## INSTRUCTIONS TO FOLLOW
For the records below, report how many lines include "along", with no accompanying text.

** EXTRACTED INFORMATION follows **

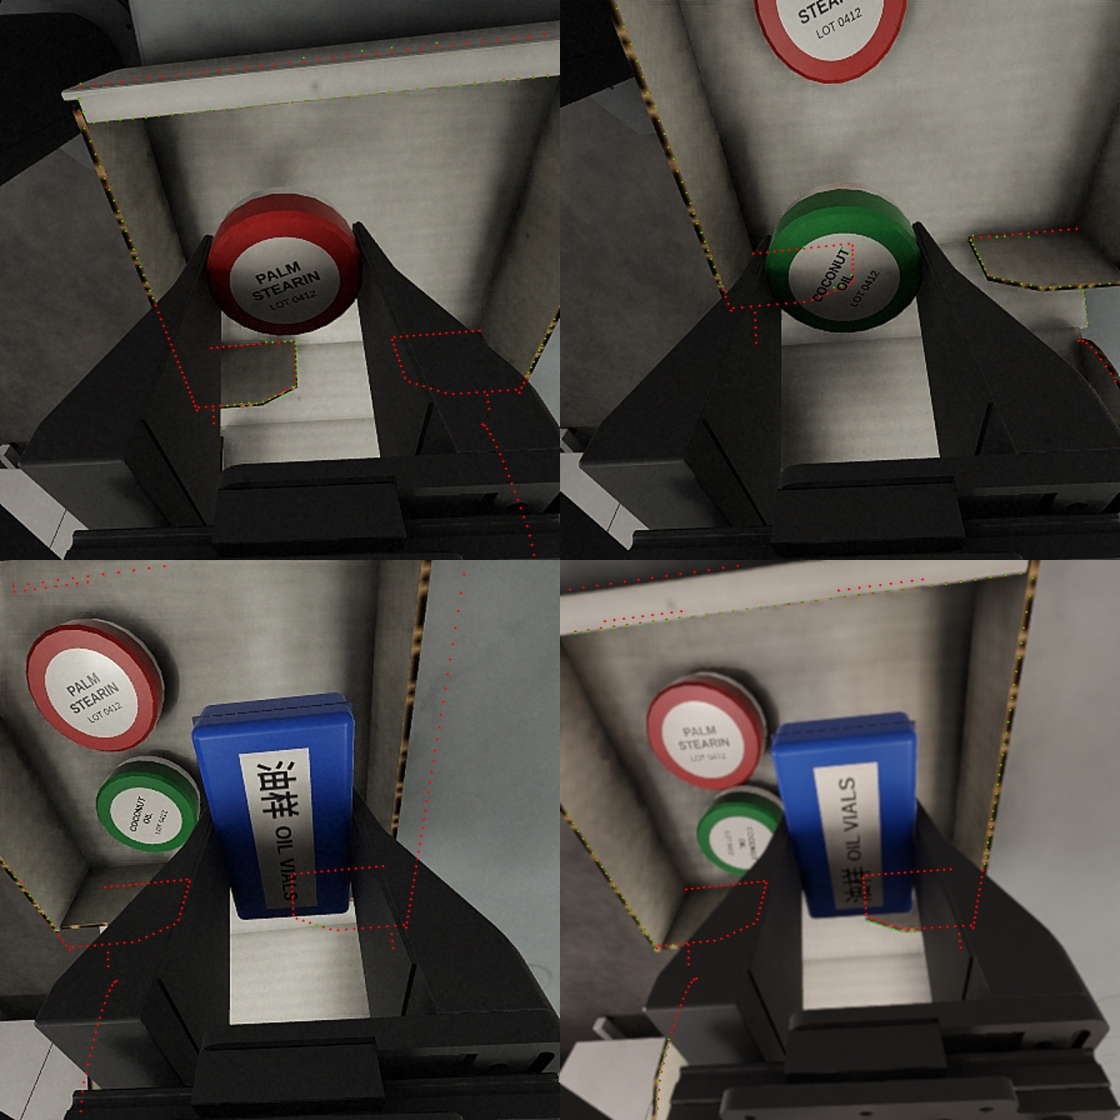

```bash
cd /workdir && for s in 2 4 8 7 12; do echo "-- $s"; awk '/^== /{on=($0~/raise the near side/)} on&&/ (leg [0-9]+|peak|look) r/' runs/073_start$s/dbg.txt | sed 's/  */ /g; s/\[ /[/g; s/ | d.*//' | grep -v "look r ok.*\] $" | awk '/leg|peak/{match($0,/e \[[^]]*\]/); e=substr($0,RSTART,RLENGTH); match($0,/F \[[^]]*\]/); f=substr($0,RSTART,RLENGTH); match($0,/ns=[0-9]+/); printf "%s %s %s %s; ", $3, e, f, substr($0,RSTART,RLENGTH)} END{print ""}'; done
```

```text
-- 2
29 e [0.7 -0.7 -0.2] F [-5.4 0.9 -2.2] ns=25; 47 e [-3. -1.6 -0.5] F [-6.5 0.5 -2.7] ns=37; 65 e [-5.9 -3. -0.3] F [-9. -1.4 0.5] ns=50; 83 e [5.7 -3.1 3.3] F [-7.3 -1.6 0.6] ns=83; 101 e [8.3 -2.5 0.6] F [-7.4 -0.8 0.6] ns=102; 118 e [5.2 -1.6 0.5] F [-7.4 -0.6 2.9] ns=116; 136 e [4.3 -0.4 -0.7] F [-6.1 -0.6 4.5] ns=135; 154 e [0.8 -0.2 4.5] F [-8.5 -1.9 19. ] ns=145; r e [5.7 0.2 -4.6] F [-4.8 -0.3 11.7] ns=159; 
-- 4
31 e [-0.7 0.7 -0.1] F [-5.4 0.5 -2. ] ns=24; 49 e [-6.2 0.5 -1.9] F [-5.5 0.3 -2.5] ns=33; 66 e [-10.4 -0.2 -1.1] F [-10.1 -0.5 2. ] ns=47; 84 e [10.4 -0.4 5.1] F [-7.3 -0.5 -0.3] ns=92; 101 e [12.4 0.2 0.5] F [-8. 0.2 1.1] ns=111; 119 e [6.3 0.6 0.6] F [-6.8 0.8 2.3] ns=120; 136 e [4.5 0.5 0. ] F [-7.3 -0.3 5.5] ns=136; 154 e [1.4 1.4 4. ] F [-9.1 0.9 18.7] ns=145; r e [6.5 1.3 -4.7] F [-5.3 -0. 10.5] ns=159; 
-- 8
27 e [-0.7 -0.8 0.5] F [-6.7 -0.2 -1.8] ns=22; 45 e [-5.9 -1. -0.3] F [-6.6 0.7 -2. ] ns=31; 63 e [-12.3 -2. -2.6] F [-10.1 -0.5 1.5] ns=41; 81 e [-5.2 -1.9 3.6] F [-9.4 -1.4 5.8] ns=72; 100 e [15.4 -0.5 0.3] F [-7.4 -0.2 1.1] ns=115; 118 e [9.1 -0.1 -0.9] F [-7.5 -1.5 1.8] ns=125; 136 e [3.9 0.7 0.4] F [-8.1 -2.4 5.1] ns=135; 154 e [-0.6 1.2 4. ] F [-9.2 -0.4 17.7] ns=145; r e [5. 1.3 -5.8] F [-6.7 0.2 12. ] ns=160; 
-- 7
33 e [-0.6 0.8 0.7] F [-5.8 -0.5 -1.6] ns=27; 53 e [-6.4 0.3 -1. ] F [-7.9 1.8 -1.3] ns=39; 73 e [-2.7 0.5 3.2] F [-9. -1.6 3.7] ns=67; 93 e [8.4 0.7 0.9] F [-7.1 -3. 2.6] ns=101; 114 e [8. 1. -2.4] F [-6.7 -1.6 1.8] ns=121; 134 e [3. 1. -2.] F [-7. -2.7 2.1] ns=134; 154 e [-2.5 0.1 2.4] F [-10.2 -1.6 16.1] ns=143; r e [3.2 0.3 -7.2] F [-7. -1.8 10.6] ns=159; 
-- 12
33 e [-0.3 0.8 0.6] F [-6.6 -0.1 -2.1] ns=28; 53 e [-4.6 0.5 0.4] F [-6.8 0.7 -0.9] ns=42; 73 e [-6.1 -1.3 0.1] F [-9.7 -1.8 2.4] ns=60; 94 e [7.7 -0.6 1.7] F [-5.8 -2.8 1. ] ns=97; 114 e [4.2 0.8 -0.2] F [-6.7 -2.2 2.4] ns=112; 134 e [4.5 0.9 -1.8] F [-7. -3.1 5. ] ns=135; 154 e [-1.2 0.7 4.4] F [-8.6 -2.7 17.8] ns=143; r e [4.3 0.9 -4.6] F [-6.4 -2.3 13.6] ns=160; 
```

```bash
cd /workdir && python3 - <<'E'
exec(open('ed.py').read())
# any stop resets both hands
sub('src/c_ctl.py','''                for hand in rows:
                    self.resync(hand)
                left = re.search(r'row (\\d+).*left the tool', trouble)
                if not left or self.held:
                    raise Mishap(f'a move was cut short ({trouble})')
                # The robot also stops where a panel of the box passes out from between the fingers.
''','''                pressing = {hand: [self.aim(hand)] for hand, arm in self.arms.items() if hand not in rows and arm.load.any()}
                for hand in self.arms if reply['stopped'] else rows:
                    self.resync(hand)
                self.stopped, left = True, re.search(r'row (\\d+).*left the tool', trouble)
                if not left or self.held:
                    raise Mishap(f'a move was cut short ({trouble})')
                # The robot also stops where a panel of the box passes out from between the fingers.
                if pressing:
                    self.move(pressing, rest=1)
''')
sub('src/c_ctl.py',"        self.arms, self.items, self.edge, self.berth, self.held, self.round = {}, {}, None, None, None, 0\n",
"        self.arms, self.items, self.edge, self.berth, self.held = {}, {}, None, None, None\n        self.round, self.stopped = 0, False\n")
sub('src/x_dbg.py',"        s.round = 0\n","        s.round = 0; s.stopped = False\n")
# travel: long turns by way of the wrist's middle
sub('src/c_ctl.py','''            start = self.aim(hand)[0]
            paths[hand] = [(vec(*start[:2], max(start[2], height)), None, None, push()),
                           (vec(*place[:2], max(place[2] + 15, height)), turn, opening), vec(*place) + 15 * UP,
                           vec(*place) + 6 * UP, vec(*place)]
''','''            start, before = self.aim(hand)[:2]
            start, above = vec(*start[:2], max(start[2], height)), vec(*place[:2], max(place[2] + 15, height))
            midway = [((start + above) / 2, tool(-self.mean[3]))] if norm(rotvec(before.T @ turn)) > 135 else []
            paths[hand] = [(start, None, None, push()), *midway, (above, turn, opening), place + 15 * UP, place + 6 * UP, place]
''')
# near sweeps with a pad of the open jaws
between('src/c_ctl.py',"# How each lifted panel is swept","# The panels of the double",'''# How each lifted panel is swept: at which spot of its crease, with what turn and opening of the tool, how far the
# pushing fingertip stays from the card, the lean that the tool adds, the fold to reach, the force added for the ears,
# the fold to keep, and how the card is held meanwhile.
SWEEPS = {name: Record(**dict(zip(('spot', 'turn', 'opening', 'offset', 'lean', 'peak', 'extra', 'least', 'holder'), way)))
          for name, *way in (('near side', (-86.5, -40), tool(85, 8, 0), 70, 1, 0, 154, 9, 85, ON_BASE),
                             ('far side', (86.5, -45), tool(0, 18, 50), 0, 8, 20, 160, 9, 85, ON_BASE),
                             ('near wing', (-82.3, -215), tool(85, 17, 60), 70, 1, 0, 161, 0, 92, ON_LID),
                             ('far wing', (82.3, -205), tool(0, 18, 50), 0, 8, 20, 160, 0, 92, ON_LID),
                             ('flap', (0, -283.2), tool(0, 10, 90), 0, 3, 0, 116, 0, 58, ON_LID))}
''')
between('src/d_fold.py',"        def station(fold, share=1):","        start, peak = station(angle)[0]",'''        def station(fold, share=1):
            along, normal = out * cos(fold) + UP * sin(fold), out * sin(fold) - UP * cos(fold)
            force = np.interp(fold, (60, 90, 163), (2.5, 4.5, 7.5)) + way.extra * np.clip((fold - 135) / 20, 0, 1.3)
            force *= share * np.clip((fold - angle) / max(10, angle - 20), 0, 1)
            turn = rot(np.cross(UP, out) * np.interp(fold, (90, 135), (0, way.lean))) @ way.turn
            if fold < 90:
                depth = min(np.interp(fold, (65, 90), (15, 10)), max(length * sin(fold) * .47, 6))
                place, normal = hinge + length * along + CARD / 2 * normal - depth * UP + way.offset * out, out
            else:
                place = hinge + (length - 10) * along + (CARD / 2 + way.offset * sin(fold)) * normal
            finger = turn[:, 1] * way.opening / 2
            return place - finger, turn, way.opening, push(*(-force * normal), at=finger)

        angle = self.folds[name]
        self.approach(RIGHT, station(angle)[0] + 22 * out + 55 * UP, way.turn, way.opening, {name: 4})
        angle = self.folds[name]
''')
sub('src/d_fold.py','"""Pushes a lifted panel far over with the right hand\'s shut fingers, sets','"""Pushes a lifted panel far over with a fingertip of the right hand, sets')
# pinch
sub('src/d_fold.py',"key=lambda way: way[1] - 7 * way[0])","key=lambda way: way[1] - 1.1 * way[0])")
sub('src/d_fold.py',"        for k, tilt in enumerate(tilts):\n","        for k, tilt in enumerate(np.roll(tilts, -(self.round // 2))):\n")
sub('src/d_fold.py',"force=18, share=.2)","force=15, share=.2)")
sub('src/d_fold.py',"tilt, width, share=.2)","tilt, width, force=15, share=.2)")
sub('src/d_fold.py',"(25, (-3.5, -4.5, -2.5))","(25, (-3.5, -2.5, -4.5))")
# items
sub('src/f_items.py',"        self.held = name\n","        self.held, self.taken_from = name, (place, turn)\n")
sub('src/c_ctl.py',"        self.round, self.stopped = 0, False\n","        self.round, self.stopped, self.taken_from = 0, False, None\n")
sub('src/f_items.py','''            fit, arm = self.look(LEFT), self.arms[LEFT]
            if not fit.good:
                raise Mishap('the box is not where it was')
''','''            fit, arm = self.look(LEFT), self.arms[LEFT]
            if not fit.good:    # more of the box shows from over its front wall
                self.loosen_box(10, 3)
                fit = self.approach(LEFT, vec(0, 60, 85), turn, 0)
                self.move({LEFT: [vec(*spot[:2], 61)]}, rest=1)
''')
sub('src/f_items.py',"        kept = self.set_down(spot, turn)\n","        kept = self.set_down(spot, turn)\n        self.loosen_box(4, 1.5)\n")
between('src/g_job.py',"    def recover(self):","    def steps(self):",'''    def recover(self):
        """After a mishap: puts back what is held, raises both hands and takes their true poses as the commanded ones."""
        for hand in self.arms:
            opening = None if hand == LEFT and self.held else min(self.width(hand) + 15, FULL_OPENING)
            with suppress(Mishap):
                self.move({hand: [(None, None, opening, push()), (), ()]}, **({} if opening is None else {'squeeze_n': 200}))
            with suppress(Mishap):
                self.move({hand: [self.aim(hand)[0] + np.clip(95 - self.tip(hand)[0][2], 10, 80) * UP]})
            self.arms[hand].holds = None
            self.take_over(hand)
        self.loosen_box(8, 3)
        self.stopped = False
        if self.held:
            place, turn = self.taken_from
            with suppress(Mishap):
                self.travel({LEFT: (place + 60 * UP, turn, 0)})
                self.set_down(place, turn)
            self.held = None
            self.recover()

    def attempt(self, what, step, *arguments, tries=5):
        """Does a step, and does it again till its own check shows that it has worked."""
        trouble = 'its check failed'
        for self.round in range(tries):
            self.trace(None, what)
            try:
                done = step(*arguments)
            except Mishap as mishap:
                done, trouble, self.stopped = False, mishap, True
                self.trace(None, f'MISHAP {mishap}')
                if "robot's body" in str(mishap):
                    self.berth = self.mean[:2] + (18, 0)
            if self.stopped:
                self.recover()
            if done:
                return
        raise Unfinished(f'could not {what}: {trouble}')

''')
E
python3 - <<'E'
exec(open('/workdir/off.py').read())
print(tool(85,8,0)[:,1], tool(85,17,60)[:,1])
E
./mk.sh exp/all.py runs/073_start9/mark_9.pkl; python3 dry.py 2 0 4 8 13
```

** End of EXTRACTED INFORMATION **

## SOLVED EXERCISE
3